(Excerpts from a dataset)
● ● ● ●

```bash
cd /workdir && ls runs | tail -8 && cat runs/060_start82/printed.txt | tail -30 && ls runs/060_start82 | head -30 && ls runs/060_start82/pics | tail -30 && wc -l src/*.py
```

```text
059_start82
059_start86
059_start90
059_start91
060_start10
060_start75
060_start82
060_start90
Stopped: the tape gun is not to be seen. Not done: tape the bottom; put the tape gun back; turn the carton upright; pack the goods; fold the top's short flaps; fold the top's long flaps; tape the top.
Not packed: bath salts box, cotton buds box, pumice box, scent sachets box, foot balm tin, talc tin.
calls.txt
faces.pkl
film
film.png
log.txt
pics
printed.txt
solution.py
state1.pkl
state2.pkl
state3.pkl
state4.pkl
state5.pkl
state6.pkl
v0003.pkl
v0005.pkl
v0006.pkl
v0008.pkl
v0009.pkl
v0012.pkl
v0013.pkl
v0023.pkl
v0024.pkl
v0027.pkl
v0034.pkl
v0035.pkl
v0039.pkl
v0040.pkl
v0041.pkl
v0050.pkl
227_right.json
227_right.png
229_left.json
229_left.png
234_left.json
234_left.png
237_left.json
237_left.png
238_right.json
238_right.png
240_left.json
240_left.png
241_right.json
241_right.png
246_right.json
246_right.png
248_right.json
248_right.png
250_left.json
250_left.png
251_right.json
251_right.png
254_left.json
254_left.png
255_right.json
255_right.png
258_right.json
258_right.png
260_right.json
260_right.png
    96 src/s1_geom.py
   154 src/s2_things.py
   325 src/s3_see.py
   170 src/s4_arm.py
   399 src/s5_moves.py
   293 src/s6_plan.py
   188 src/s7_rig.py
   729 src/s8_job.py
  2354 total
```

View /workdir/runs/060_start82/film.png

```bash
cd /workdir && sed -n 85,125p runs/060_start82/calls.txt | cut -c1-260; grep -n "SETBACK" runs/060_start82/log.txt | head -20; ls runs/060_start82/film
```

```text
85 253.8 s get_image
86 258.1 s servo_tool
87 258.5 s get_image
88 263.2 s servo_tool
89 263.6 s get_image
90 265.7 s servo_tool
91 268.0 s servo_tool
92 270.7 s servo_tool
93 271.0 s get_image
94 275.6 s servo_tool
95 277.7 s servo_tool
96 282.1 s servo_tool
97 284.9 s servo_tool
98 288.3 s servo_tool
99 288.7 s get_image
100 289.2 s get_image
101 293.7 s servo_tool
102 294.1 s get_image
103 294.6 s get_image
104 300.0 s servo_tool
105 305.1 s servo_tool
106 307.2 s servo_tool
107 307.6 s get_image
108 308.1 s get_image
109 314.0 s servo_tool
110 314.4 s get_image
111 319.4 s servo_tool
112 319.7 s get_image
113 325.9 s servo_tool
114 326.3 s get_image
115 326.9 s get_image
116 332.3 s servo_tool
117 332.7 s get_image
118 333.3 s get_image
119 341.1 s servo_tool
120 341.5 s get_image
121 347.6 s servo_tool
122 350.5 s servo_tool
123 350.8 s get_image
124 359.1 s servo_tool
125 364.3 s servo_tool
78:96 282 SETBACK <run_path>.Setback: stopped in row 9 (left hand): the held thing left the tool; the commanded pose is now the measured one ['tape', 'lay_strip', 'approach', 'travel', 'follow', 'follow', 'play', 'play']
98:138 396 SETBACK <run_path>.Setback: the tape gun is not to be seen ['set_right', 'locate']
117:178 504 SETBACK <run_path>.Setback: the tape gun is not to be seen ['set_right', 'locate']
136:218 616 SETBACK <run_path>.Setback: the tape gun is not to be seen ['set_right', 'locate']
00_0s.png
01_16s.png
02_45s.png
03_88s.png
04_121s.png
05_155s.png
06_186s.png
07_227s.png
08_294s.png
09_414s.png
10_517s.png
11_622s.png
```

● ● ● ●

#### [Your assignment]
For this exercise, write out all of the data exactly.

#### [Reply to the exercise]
```bash
cd /workdir && ls runs | tail -8 && cat runs/060_start82/printed.txt | tail -30 && ls runs/060_start82 | head -30 && ls runs/060_start82/pics | tail -30 && wc -l src/*.py
```

```text
059_start82
059_start86
059_start90
059_start91
060_start10
060_start75
060_start82
060_start90
Stopped: the tape gun is not to be seen. Not done: tape the bottom; put the tape gun back; turn the carton upright; pack the goods; fold the top's short flaps; fold the top's long flaps; tape the top.
Not packed: bath salts box, cotton buds box, pumice box, scent sachets box, foot balm tin, talc tin.
calls.txt
faces.pkl
film
film.png
log.txt
pics
printed.txt
solution.py
state1.pkl
state2.pkl
state3.pkl
state4.pkl
state5.pkl
state6.pkl
v0003.pkl
v0005.pkl
v0006.pkl
v0008.pkl
v0009.pkl
v0012.pkl
v0013.pkl
v0023.pkl
v0024.pkl
v0027.pkl
v0034.pkl
v0035.pkl
v0039.pkl
v0040.pkl
v0041.pkl
v0050.pkl
227_right.json
227_right.png
229_left.json
229_left.png
234_left.json
234_left.png
237_left.json
237_left.png
238_right.json
238_right.png
240_left.json
240_left.png
241_right.json
241_right.png
246_right.json
246_right.png
248_right.json
248_right.png
250_left.json
250_left.png
251_right.json
251_right.png
254_left.json
254_left.png
255_right.json
255_right.png
258_right.json
258_right.png
260_right.json
260_right.png
    96 src/s1_geom.py
   154 src/s2_things.py
   325 src/s3_see.py
   170 src/s4_arm.py
   399 src/s5_moves.py
   293 src/s6_plan.py
   188 src/s7_rig.py
   729 src/s8_job.py
  2354 total
```

View /workdir/runs/060_start82/film.png

```bash
cd /workdir && sed -n 85,125p runs/060_start82/calls.txt | cut -c1-260; grep -n "SETBACK" runs/060_start82/log.txt | head -20; ls runs/060_start82/film
```

```text
85 253.8 s get_image
86 258.1 s servo_tool
87 258.5 s get_image
88 263.2 s servo_tool
89 263.6 s get_image
90 265.7 s servo_tool
91 268.0 s servo_tool
92 270.7 s servo_tool
93 271.0 s get_image
94 275.6 s servo_tool
95 277.7 s servo_tool
96 282.1 s servo_tool
97 284.9 s servo_tool
98 288.3 s servo_tool
99 288.7 s get_image
100 289.2 s get_image
101 293.7 s servo_tool
102 294.1 s get_image
103 294.6 s get_image
104 300.0 s servo_tool
105 305.1 s servo_tool
106 307.2 s servo_tool
107 307.6 s get_image
108 308.1 s get_image
109 314.0 s servo_tool
110 314.4 s get_image
111 319.4 s servo_tool
112 319.7 s get_image
113 325.9 s servo_tool
114 326.3 s get_image
115 326.9 s get_image
116 332.3 s servo_tool
117 332.7 s get_image
118 333.3 s get_image
119 341.1 s servo_tool
120 341.5 s get_image
121 347.6 s servo_tool
122 350.5 s servo_tool
123 350.8 s get_image
124 359.1 s servo_tool
125 364.3 s servo_tool
78:96 282 SETBACK <run_path>.Setback: stopped in row 9 (left hand): the held thing left the tool; the commanded pose is now the measured one ['tape', 'lay_strip', 'approach', 'travel', 'follow', 'follow', 'play', 'play']
98:138 396 SETBACK <run_path>.Setback: the tape gun is not to be seen ['set_right', 'locate']
117:178 504 SETBACK <run_path>.Setback: the tape gun is not to be seen ['set_right', 'locate']
136:218 616 SETBACK <run_path>.Setback: the tape gun is not to be seen ['set_right', 'locate']
00_0s.png
01_16s.png
02_45s.png
03_88s.png
04_121s.png
05_155s.png
06_186s.png
07_227s.png
08_294s.png
09_414s.png
10_517s.png
11_622s.png
```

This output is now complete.